もとの住処に帰りてぞ、さらに悲しきことは多かるべき。
「こういった事項は、気を付けて慎みなさい、
「しかしかのことは、あなかしこ、
故人が往生を遂げるため、やってはいけないことです」などと言うのを見ると、
あとのため忌むなることぞ」など見るこそ、
「これほどの悲しみの中にあって、何だというのか」と、
「かばかりの中に何かは」と、
人の心は、かえって嫌に思ってしまいます。
人の心は、なほうたて思ゆれ。
年月が経っても、故人を完全に忘れるわけではありませんが、
年月経ても、つゆ忘るるにはあらねど、
「去る者は日々に疎し」ということわざがあるように、
「去る者は日々に踈し」と言へることなれば、
そうはいっても、その時ほどには思わなくなるのでしょうか、
さはいへど、その際ばかりは思えぬにや、
どうでもいいことを言って笑ったりもするのです。
よしなしごと言ひて、うちも笑ひぬ。
亡骸は、人けが無く寂しい山の中に納められ、
骸はけうとき山の中に納めて、
命日などの決まった日にだけお墓参りをしていると、
さるべき日ばかり詣でつつ見れば、
いつの間にか卒塔婆は苔むし、落ち葉に埋もれてしまいます。
ほどなく卒都婆も苔むし、木の葉降り埋みて、
夕暮れの嵐と、夜の月だけが、訪れてくれる友となります。
夕の嵐、夜の月のみぞ、こと問ふよすがなりける。
思い出して、偲んでくれる人がいるうちはまだ良いのですが、
思ひ出でて偲ぶ人あらんほどこそあらめ、
その人もまた、やがてはこの世を去っていき、
そもまた、ほどなく失せて、
ただ名前を聞き伝えるだけの子孫たちは、悲しみを感じるでしょうか。
聞伝ふるばかりの末々は、あはれとやは思ふ。
やがては、墓参りをする習慣も途絶え、
さるは、跡問ふわざも絶えぬれば、
そこに誰がいるのか、名前さえ知る人がいなくなります。
いづれの人と名をだに知らず。
毎年の春の草を見て、情緒を解する人がしみじみと思うでしょうが、
年々の春の草のみぞ、心あらん人はあはれと見るべきを、
ついには、嵐に吹かれてむせび泣くようだった松も、千年を待たずに薪になり、
果ては、嵐にむせびし松も千年を待たで薪に砕かれ、
古いお墓は耕されて田んぼになります。
古墳はすかれて田となりぬ。
その形さえなくなってしまうのは、悲しいことです。
その形だになくなりぬるぞ悲しき。

『徒然草絵抄』(小泉吉永所蔵) 出典: 国書データベース
📚古文全文
人の亡きあとばかり、悲しきはなし。
中陰のほど、山里などに移ろひて、便悪しく狭き所にあまたあひ居て、後のわざども営みあへるは、あはただし。

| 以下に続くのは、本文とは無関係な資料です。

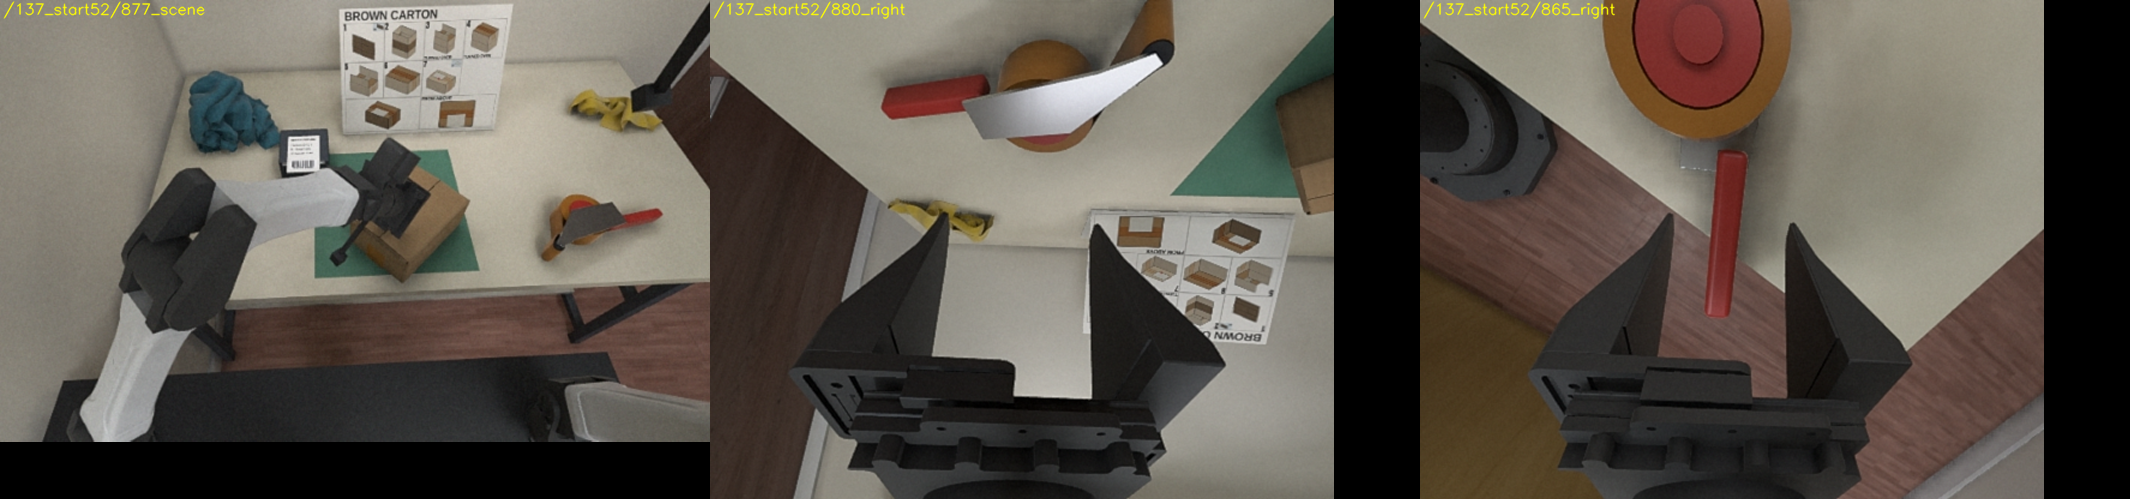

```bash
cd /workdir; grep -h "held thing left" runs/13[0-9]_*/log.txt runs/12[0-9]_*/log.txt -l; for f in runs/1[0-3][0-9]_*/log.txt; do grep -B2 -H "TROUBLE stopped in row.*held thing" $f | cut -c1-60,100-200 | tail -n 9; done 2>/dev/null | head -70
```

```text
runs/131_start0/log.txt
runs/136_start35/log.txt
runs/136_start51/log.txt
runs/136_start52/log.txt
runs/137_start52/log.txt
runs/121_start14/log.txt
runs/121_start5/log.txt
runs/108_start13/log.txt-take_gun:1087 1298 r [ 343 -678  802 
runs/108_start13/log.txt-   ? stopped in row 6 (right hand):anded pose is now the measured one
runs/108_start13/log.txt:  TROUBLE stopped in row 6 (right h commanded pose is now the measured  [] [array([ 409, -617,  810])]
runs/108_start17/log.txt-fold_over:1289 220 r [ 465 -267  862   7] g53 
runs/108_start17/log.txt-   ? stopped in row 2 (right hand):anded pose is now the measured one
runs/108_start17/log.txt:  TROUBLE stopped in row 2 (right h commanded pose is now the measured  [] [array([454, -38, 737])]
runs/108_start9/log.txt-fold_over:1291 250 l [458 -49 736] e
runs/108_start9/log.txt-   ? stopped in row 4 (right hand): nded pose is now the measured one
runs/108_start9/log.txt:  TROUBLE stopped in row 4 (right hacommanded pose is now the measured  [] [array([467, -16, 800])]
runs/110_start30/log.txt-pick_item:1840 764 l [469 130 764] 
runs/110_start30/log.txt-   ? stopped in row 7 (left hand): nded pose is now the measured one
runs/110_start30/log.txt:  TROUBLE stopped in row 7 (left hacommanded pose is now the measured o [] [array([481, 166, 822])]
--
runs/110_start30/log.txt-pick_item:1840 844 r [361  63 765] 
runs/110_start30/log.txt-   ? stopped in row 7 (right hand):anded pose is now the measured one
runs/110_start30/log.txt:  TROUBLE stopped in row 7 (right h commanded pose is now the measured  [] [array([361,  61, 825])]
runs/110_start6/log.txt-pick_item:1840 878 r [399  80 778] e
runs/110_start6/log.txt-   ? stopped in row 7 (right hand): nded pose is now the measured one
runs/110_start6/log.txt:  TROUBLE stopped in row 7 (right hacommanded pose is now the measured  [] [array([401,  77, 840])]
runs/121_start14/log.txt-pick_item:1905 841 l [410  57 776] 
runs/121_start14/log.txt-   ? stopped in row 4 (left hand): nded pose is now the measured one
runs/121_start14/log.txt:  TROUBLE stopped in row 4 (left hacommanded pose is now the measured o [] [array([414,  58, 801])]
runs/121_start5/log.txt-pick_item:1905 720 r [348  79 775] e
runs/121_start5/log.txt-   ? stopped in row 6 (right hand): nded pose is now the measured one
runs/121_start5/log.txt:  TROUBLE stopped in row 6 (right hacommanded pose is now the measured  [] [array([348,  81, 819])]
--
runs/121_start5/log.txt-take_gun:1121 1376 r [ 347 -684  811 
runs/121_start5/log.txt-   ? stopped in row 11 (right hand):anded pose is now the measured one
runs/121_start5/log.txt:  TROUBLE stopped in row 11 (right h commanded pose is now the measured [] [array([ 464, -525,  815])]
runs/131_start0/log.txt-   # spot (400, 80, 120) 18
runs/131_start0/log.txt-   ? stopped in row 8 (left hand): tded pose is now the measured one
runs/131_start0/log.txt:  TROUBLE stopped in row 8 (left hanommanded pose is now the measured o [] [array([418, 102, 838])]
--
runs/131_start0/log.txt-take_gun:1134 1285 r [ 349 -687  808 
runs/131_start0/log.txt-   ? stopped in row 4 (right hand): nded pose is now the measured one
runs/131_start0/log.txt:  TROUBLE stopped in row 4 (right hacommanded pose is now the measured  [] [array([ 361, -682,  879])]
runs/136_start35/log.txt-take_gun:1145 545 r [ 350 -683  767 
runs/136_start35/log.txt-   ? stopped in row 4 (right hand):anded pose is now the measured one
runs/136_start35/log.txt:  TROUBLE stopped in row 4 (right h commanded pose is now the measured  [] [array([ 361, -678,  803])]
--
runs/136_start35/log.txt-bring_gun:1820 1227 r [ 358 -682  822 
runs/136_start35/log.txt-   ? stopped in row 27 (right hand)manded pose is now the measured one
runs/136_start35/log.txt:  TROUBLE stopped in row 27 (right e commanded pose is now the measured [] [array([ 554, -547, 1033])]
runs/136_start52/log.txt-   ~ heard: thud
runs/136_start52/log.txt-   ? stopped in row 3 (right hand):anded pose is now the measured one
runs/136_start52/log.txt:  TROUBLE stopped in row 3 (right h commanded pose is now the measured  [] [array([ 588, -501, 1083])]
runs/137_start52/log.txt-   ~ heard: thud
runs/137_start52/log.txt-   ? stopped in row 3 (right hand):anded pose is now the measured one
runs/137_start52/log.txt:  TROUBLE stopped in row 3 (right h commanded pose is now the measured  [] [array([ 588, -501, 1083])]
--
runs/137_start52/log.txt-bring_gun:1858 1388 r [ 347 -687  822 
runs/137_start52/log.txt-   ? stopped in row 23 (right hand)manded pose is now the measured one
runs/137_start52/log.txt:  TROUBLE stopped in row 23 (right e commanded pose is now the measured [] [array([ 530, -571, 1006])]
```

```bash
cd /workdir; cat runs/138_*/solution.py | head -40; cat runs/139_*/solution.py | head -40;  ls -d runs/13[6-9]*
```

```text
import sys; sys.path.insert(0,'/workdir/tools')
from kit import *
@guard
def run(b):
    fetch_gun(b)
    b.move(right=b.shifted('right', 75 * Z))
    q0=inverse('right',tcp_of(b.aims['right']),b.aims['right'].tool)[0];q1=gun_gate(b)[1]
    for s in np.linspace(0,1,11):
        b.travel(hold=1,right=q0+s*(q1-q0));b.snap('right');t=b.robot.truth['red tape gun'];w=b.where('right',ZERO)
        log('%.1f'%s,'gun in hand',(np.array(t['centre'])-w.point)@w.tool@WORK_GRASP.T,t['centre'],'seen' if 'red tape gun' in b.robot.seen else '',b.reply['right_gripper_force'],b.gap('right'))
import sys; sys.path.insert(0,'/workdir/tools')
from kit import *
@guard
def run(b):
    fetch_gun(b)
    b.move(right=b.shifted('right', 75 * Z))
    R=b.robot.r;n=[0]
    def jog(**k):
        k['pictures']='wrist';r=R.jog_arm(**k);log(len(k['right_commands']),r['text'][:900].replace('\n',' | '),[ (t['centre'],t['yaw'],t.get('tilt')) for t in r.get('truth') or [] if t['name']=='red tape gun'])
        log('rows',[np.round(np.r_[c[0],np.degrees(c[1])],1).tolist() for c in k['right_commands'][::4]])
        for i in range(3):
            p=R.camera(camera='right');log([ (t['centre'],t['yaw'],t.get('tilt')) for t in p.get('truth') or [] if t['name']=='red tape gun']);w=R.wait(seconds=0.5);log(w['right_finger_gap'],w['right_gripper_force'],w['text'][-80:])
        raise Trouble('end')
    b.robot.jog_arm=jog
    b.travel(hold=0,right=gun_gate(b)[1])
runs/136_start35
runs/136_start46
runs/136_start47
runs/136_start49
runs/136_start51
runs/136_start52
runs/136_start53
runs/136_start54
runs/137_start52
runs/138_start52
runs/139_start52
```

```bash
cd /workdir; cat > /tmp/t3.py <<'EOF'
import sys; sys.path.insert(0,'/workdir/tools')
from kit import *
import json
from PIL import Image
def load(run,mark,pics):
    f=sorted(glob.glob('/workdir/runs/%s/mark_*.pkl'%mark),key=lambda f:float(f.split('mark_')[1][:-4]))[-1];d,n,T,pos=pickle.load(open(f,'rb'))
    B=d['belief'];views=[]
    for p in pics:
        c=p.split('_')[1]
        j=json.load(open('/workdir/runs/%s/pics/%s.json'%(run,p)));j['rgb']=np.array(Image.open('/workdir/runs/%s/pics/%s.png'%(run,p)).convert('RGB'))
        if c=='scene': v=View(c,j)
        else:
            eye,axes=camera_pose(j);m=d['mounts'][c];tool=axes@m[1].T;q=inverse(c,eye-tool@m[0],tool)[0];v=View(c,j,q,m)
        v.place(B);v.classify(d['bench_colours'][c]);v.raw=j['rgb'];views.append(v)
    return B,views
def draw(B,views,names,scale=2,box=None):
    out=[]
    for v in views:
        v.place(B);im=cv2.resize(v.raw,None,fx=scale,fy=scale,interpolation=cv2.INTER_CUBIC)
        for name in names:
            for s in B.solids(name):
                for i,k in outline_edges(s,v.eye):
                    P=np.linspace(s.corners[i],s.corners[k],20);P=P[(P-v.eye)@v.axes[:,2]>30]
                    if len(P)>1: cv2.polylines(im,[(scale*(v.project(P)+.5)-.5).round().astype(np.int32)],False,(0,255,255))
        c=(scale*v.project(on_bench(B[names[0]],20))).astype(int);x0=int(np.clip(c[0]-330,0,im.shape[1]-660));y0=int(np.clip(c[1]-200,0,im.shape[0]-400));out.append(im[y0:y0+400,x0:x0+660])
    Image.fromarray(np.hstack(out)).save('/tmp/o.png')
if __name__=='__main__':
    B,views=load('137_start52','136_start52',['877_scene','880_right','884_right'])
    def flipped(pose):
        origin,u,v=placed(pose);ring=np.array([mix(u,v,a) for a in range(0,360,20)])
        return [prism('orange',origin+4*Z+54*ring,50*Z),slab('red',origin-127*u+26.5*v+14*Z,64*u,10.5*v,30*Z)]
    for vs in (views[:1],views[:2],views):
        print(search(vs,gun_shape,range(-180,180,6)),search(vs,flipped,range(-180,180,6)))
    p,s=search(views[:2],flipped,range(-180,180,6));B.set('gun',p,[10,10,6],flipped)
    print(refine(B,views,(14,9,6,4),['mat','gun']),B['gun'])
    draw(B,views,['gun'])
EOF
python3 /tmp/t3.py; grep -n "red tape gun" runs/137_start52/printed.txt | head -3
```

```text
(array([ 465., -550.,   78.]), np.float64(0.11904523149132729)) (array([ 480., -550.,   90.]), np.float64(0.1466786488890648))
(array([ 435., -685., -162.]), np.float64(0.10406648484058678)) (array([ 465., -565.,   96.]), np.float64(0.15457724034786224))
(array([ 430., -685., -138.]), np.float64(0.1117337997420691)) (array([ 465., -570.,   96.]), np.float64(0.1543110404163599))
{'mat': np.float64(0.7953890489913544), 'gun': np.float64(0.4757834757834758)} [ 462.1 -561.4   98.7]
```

日数の早く過ぐるほどぞ、ものにも似ぬ。果ての日は、いと情なう、互ひに言ふこともなく、われ賢しげにものひきしたため、ちりぢりに行あかれぬ。
もとの住処に帰りてぞ、さらに悲しきことは多かるべき。「しかしかのことは、あなかしこ、あとのため忌むなることぞ」など見るこそ、「かばかりの中に何かは」と、人の心は、なほうたて思ゆれ。
年月経ても、つゆ忘るるにはあらねど、「去る者は日々に踈し」と言へることなれば、さはいへど、その際ばかりは思えぬにや、よしなしごと言ひて、うちも笑ひぬ。骸はけうとき山の中に納めて、さるべき日ばかり詣でつつ見れば、ほどなく卒都婆も苔むし、木の葉降り埋みて、夕の嵐、夜の月のみぞ、こと問ふよすがなりける。
思ひ出でて偲ぶ人あらんほどこそあらめ、そもまた、ほどなく失せて、聞伝ふるばかりの末々は、あはれとやは思ふ。
さるは、跡問ふわざも絶えぬれば、いづれの人と名をだに知らず。年々の春の草のみぞ、心あらん人はあはれと見るべきを、果ては、嵐にむせびし松も千年を待たで薪に砕かれ、古墳はすかれて田となりぬ。その形だになくなりぬるぞ悲しき。